Les agents Cholmondeley et Montagu se sont mis à travailler sur les détails qui rendraient la supercherie plus crédible aux yeux des Allemands.
Ils ont donné au faux officier une identité et une histoire complètes, en commençant par le choix du nom William Martin, relativement courant chez les marines britanniques.
Ils ont également donné au prétendu militaire le grade de capitaine, qu’ils considéraient comme suffisamment élevé pour porter des documents secrets, mais pas assez important pour être un visage connu de l’ennemi.
Les agents ont ensuite choisi des articles de tous les jours que n’importe qui pourrait emporter avec lui. Dans le cas de Martin, il s’agissait de clés, de timbres, de cigarettes, d’allumettes, d’un médaillon de Saint-Christophe, de talons de billets de théâtre, d’un reçu pour une nouvelle chemise, d’une lettre de son père et même d’un talon de chèque de la banque.
Tous les documents étaient écrits avec une encre spéciale, qui ne s’écoulait pas dans l’eau.
Ewan Montagu a passé des mois à créer l’identité du faux officier. Mais selon Ben Macintyre, la pièce la plus convaincante du puzzle était la fiancée de Martin, une jeune femme appelée Pam – en réalité un officier des services secrets britanniques appelé Jean Lesley.
« Le niveau de détail qu’ils ont atteint était incroyable – ils ont même habillé l’uniforme et les sous-vêtements supposés de Martin pour qu’ils ressemblent à des vêtements portés dans la bonne mesure », détaille l’historien.
J’ai eu la chance de rencontrer « Pam » (Jean Lesley) quand j’avais 80 ans, et elle m’a fait traverser la Tamise jusqu’à l’endroit où elle et « William » sont censés s’être fiancés.
A l’époque, la femme de Montagu était convaincue qu’il avait une liaison. »
Une énorme erreur
Cholmondeley et Montagu ont préparé le corps et l’ont chargé dans un conteneur rempli de glace sèche pour un voyage en Écosse. Le véhicule a été conduit par un champion de l’automobile d’avant-guerre.
En Écosse, un sous-marin appelé HMS Seraph attendait. Le véhicule a mis 10 jours pour atteindre le « point de livraison ».
Il faut dire que l’équipage du sous-marin ignorait l’objectif de la mission. Dès que les officiers ont laissé le corps de Martin dans l’eau, les moteurs ont été accélérés pour que le courant le pousse vers les côtes espagnoles.

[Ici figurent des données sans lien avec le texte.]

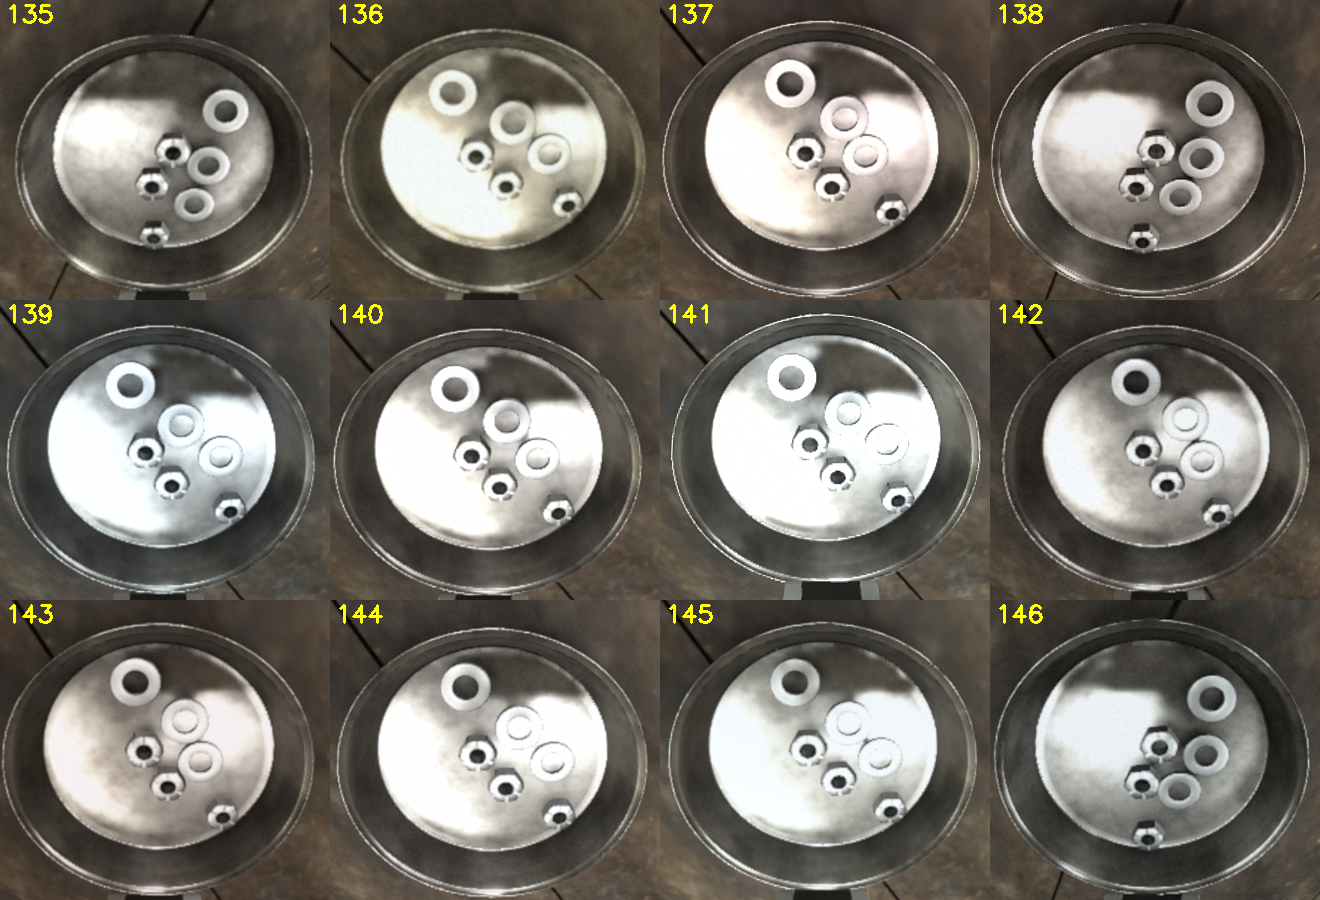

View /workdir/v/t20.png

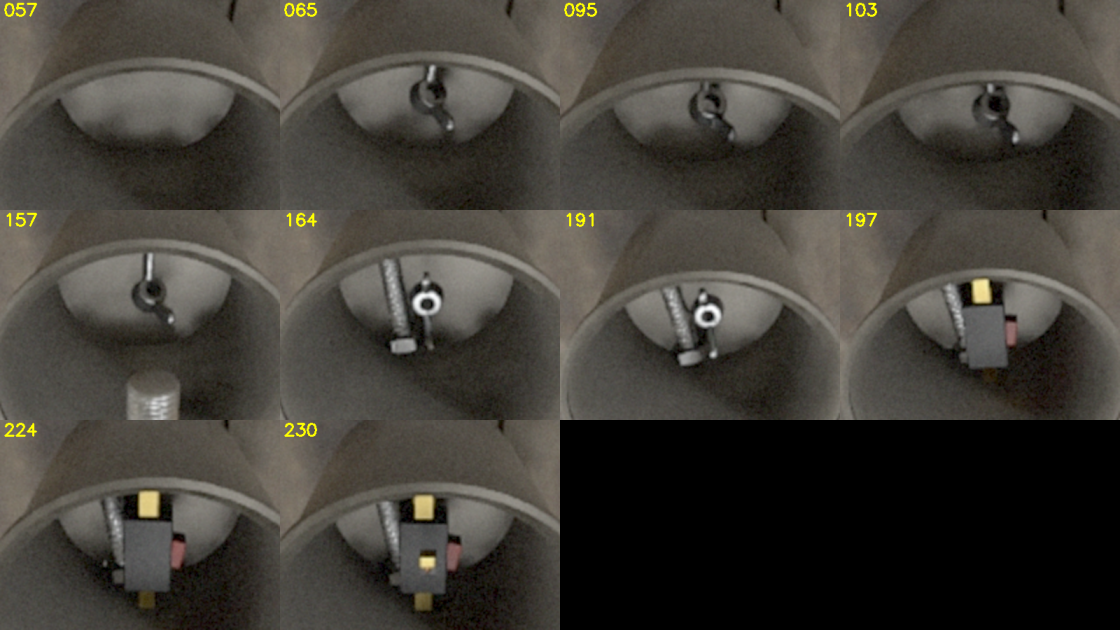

Aux premières heures du 30 avril 1943, un pêcheur de sardines espagnol a trouvé l’officier britannique supposé noyé près de la ville de Huelva.
Les services de renseignements militaires allemands sont tombés dans le piège, et une copie des lettres de Martin décrivant les plans d’une opération alliée en Grèce a atterri sur le bureau d’Adolf Hitler.
Au même moment, dans un sombre sous-sol du bâtiment de la Marine à Londres, les hommes et les femmes des services de renseignement britanniques célèbrent en tapant sur les tables et en sautant de joie l’interception du message destiné à Hitler par les installations militaires alliées.
Une dernière connexion galloise
Macintyre dit qu’un autre lien gallois a fini par convaincre Hitler que le corps était authentique.
« L’une des lettres du père de Martin était censée être écrite depuis un hôtel de Mold (une ville du Pays de Galles) », explique l’historien.
« Lorsque je faisais des recherches pour mon livre, je suis retourné au registre original de l’hôtel, et il y avait vraiment le nom de M. Martin écrit à la date exacte de la lettre. Les détails de l’histoire sont incroyables. »
Les Britanniques ont fait semblant d’être déçus en envoyant un télégramme aux Espagnols, facilement intercepté, demandant le retour de la mallette de Martin au plus vite.
« Des documents secrets probablement dans une mallette noire. Informations nécessaires dès que possible. Doit être récupéré immédiatement. Il faut veiller à ce qu’il ne tombe pas dans de mauvaises mains », disait le télégramme.
Dans les 38 jours qui ont suivi l’invasion de la Sicile par les Alliés, le 10 juillet 1943, l’île a été capturée par les Alliés. Peu après, toute l’Italie tombe, entraînant la chute du régime de Benito Mussolini.
Glyndwr Michael a été enterré à Huelva avec tous les honneurs militaires.